Zeg niet langer “GMP” maar – bij voorkeur voluit – “Feed Chain Alliance”. Want dat is de nieuwe naam die het overlegplatform Ovocom, op haar algemene vergadering in Brussel gehouden, voortaan aan de GMP-regeling geeft. Voor de gelegenheid werd meteen ook een nieuw logo onthuld.
Dat symboliseert de letter Q; jawel van kwaliteit maar dan in het Engels, quality dus. Ovocom vindt de tijd immers rijp om haar reputatie van kwaliteitsbewaker van de diervoederstromen op nationaal vlak nu ook meer internationale allure te geven, met uitwisselbaarheid als grote uitdaging.
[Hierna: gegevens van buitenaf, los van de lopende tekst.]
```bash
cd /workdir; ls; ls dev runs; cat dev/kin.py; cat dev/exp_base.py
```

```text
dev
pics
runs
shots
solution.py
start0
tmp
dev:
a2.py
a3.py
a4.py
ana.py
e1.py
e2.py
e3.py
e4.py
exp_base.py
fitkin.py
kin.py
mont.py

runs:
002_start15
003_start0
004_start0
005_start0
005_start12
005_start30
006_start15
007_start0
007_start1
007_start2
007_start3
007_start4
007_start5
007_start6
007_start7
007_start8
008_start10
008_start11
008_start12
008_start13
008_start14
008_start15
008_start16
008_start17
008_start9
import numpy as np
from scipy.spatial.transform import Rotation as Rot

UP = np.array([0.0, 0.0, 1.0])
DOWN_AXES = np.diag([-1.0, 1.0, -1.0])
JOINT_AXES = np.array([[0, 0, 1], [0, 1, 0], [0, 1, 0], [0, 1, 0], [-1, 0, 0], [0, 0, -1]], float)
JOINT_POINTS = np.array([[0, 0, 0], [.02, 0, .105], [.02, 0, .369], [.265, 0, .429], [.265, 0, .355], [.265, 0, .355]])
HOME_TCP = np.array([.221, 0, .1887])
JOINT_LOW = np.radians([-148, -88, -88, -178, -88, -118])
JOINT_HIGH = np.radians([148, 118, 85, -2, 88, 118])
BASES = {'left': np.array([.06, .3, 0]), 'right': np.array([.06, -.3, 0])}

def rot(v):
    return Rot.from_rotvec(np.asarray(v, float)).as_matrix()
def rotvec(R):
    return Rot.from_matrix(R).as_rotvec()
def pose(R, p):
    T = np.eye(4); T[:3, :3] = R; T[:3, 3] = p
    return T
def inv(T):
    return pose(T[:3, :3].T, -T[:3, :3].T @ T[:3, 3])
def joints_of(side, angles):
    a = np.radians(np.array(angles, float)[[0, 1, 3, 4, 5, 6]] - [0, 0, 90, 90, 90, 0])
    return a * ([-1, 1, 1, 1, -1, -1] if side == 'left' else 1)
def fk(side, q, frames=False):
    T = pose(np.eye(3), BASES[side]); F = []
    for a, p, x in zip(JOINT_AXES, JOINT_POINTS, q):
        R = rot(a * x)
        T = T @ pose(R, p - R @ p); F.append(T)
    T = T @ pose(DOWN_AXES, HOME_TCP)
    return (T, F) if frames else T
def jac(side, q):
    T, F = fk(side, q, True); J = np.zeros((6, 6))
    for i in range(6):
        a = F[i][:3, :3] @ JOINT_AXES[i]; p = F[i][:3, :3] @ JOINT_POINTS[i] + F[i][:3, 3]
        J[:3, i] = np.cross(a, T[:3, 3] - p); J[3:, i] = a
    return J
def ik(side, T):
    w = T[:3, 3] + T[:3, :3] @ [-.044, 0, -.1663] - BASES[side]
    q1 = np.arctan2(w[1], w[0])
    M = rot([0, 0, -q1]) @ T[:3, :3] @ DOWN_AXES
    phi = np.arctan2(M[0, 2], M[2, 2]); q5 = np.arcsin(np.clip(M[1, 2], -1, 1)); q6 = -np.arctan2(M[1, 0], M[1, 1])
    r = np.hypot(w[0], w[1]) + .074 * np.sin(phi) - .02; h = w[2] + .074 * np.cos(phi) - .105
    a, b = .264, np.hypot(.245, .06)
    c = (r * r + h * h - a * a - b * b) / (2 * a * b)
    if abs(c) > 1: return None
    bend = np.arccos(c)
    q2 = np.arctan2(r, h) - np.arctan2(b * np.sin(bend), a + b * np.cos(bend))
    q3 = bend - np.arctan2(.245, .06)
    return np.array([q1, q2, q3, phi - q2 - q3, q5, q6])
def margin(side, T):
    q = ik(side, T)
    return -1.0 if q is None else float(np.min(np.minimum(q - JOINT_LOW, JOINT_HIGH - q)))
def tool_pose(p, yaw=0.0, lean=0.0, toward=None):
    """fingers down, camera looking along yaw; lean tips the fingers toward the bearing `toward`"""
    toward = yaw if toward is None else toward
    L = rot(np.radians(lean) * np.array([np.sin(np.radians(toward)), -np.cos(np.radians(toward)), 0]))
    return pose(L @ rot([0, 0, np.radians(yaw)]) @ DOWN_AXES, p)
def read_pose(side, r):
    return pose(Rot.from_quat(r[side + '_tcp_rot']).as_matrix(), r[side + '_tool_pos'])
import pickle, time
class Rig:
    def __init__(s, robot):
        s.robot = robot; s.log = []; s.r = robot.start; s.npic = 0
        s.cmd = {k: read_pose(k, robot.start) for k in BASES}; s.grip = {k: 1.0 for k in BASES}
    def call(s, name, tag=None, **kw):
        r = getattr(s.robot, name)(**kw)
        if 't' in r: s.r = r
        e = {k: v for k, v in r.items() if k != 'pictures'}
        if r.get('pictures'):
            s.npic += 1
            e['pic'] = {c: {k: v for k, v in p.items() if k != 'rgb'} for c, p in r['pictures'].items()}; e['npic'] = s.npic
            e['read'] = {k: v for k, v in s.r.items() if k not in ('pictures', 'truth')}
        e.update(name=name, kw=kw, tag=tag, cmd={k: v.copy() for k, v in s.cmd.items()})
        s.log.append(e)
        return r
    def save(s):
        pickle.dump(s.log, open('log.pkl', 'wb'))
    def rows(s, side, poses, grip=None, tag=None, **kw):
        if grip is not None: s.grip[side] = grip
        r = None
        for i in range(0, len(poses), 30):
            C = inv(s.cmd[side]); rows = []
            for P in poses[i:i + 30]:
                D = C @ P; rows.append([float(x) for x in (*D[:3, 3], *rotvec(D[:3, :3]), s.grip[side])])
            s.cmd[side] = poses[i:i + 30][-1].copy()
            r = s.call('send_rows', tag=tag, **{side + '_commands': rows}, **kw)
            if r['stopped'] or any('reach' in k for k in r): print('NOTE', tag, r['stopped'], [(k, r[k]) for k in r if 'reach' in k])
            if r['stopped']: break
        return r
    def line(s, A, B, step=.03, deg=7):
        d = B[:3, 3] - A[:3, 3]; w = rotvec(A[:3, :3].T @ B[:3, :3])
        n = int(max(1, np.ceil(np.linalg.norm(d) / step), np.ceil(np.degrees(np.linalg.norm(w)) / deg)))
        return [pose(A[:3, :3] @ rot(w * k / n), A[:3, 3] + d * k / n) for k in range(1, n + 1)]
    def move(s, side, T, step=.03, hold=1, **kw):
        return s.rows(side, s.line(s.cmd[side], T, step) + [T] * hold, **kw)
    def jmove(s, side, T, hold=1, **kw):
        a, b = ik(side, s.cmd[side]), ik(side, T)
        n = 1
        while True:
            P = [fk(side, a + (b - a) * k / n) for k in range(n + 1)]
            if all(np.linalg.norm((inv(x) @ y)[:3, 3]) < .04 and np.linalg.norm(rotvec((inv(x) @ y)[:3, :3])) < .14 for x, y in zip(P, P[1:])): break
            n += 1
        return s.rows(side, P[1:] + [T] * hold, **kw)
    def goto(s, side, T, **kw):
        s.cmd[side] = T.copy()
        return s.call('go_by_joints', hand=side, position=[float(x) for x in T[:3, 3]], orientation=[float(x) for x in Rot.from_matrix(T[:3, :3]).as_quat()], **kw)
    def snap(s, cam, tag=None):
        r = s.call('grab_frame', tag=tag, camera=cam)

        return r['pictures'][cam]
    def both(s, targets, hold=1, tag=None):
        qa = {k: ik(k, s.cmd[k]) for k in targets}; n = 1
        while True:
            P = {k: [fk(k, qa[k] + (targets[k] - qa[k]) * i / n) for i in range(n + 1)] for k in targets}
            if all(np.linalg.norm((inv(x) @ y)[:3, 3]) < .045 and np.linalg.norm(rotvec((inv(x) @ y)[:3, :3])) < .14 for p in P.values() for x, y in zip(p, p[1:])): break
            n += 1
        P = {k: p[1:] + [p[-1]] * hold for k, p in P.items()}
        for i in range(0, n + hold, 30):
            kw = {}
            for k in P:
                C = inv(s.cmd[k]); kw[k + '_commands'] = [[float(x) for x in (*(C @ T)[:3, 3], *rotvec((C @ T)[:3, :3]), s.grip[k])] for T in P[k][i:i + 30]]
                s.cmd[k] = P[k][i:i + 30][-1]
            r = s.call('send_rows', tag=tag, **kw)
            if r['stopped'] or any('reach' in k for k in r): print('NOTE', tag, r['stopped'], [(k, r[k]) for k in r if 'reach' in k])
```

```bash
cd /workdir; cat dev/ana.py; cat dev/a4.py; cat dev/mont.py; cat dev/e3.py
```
Ter herinnering; de overleggroep zag het levenslicht in 2001, in de nasleep van de dioxinecrisis die de dierlijke sector in België over de hele lijn hard trof. Intussen echter wast ons landje inzake voedselveiligheid witter dan wit. De strengere reglementering die de handel, de levensmiddelenindustrie, de mengvoerindustrie en de transportsector – want over die vier niveaus strekt het Ovocom-overleg – zichzelf oplegden, dwingt internationaal respect af.
Toch staat het model onder druk, zo blijkt uit de toespraak van Yvan Dejaegher op de algemene vergadering. “Sommige buitenlandse modellen promoten een leveranciersaudit door eigen mensen in surplus op de GMP-audit”, stelde de Ovocom-voorzitter. “Dit ondermijnt het verticale model waar we zo lang en intensief in geïnvesteerd hebben.” Dejaegher duidde met zoveel woorden op de GMP-plus, maar ook op het recente SecureFeed-initiatief in Nederland in 2014 opgericht als een uitloper van de aflatoxine-crisis die zuivelsector bij onze noorderburen trof.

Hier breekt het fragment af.